Showing posts with label naviblog uk. Show all posts
Showing posts with label naviblog uk. Show all posts

August 27, 2008

Mobile opportunity in Dubai?



After a short trip to the UAE and the Middle East over the summer break, I have come to believe there are many opportunities in the booming state of Dubai for mobile service developers and Naviblog is currently looking at opportunities with a number of local partners. The tourism, construction, property and banking sectors, as well as high mobile phone penetration and increasing usage, are laying down the groundwork for strong everyman demand for mobile services of all stripes.

Tourist maps and guides? Property price comparison sites? Mobile banking portals? Employment sites? I think there is a lot of opportunity here for mobility as the Emirates move from a predominantly heavy industry and construction economy to a services- and information-centric society. It's an exciting place and time to be there.

July 28, 2008

eBay CEO anecdote offers guidance



Just reading an anecdote on Pierre Omidyar when eBay had system trouble that brought his whole site to a standstill... "during a time of service interruption [...] Pierre directed company managers to personally call the top 10,000 users apologizing for the inconvenience".

Now that's what I call putting customers first. Something to think about before complaining about tech trouble: while the tech guys sort out the disaster back-end, focus yourself on smoothing the wrinkles and frowns on the front-end. Run of the mill, yes, but still very cool. More here.

May 06, 2008

Japanese teens spend 25% of waking life on mobile



In a revealing survey of Japanese teen mobile users (10-19 yr olds) vs older young mobile users (20s-40s) by Japanese advertising researchers Standard, junior high school were found to spend about 3.3 hours a day on their mobile phones mailing and surfing the web, translating to about 1/4 of their waking hours.

Beyond the time spent in constant contact with the phone, the level of email/SMS traffic with "friends" contacted on the phone via mail or other means decreased as the surveyed sample grew in age. Respondents in their 20s had an average message traffic of 116 messages a day (received or sent), while respondents in their 40s had daily traffic of under 10 messages. Timing also seemed to be a crucial factor, with 1/3 of teen respondents responding to messages within 3 minutes.

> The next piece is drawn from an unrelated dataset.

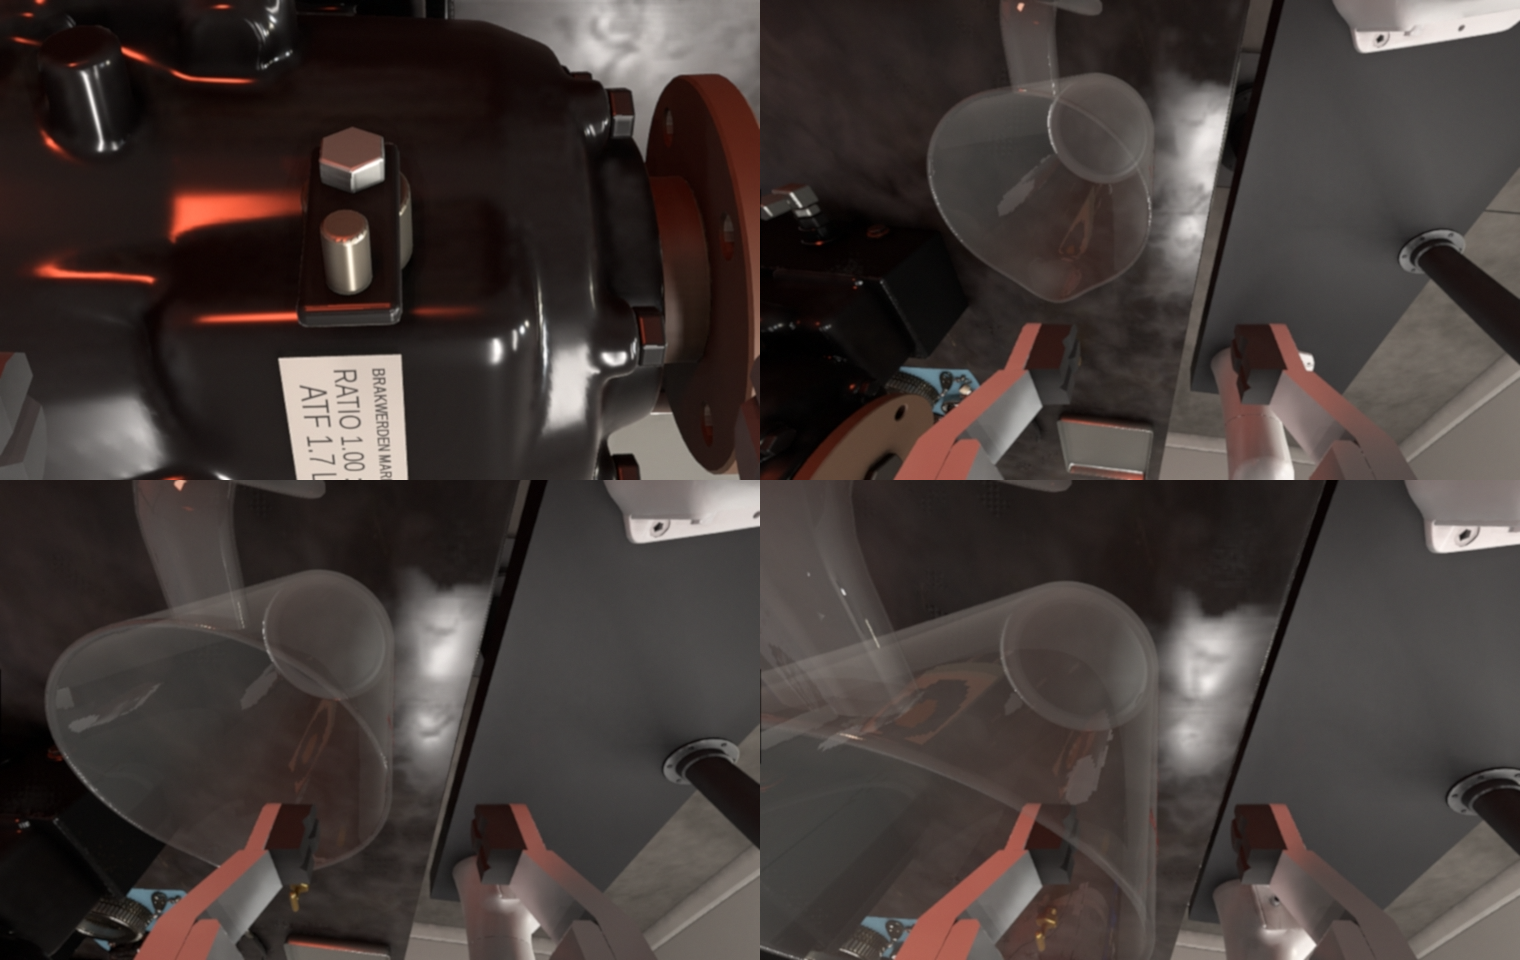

The channel zapping TV culture of the 90s and split-second attention spans seems to have filtered down into a twitterized social cocoon of messages and mobile web use. Complaints this generation cannot get their act together is altogether misplaced: I would daresay they are more politically active, socially pro-active, communicative and responsive than their older siblings and fathers. Multitasking and split-attentions give glimpses of a more fuzzy and ubiquitous online identity... to when the totems and taboos that anthropologists use to codify this new communication space? Will these be the consumer brands? or emoticons fusing with notoriety/popularity = social emoticons?

No-one knows, but what is certain is that the phone is instrumental in the creation of this new vox populi. And more and more teens will spend their time in conditions of mobility living two separate lives superimposed one on the other: their mobile life and their physical one. To when 50% of waking life on the phone?